Evidence of just how much we can know something in our muscles is most apparent by contrast. At first glance it might not seem like that waitress is doing anything special, but as soon as you try to pick up those 5 plates and whisk them off the table the way she did, you realize it takes significant skill. Watching dads play with their daughters and try to put the clothes on Barbie, it’s instantly evident that this is not what dad does all day. He is awkward and slow and has to think about how in the world to get that rigid plastic hand through the tiny arm hole. When you compare someone who has the advantage of muscle memory to someone doing that same task for the first time, it is indisputable that our muscles have a mind of their own, that they have constant access to an inventory of finesse.

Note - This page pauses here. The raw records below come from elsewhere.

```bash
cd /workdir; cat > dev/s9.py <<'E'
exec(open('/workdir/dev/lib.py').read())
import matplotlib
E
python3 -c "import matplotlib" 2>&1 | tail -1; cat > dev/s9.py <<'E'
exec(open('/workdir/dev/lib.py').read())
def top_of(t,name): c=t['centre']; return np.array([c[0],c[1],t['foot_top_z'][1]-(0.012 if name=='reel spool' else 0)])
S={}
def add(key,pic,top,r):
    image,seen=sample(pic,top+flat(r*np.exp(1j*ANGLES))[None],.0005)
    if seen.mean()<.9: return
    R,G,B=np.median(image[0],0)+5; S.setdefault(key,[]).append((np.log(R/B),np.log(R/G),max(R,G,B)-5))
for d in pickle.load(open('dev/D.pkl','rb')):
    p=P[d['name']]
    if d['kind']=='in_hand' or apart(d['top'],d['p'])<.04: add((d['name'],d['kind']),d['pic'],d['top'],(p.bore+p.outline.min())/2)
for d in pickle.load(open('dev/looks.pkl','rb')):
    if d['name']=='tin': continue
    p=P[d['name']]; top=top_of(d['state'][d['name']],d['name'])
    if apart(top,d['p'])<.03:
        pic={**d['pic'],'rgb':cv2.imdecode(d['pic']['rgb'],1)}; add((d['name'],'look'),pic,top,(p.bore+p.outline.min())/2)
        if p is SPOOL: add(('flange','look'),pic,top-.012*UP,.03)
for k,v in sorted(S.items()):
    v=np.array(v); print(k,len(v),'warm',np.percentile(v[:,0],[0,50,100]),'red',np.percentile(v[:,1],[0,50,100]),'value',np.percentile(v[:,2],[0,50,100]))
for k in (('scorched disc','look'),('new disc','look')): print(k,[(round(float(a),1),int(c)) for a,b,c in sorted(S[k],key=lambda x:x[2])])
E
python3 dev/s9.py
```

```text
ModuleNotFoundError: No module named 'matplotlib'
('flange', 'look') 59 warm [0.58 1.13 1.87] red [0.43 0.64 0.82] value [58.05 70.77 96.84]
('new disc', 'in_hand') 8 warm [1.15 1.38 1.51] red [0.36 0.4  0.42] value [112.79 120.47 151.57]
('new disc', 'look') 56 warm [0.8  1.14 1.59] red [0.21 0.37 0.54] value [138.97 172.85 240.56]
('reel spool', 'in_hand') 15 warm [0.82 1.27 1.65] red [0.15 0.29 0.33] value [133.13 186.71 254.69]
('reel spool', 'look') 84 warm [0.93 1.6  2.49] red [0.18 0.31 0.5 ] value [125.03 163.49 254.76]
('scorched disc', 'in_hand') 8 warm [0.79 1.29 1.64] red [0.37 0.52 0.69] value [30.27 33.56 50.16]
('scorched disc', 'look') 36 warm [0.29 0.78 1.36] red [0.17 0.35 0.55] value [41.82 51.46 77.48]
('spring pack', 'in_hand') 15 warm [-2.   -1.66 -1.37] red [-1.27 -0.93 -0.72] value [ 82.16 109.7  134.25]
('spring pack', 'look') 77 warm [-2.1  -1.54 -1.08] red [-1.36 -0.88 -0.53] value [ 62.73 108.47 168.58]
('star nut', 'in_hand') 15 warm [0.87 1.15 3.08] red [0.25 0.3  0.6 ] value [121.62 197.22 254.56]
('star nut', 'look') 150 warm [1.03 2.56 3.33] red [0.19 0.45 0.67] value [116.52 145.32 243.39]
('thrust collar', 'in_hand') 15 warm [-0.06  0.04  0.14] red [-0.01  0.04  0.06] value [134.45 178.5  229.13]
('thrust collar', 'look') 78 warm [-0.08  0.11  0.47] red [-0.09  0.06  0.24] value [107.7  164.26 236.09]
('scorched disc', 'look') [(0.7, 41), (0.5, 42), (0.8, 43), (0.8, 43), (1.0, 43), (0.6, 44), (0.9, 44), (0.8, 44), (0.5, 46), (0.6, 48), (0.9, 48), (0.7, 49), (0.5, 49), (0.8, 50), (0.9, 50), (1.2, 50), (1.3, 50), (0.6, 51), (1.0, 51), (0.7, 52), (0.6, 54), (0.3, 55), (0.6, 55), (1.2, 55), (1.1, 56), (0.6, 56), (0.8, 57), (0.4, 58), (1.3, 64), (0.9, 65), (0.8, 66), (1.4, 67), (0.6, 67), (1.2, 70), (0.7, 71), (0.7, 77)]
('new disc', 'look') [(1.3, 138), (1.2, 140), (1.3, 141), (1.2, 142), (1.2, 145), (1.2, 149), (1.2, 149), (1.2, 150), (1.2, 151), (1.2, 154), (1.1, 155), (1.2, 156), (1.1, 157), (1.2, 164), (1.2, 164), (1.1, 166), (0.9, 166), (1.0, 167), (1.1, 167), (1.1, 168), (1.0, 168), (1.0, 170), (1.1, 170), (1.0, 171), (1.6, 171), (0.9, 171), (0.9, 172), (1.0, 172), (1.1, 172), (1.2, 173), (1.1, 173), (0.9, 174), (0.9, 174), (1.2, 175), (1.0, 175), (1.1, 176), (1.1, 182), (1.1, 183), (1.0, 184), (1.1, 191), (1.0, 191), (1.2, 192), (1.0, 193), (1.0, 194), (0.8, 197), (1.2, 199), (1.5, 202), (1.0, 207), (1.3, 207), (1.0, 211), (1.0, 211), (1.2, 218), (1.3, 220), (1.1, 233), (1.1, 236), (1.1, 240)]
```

For me, observing muscle memory, the deep ingraining of motion into ones nervous system, is the most impressive aspect of travel. Watching Costa Rican grandmothers make tortillas is as stunning as watching ballerinas pirouette; both exercise the art of knowing a movement so completely and so perfectly as to execute it immaculately every time. In theory picking coffee is simple and easy, you pull a ripe berry off a branch. But I’ve watched lifelong pickers in action, and what they are doing is not simple; it is an individual art particular to cultures that cultivate coffee. Every picker has his or her certain way to manipulate the branches, to use every finger, armpit, chin, shoulder to navigate the tree and remove the fruit as efficiently as possible. This is not something you learn in a day. And it is anything but easy.
People can dress up in different clothes and adopt new accents, but muscle memory doesn’t lie, and our movements will always communicate what we’re still learning and what we really, truly, know.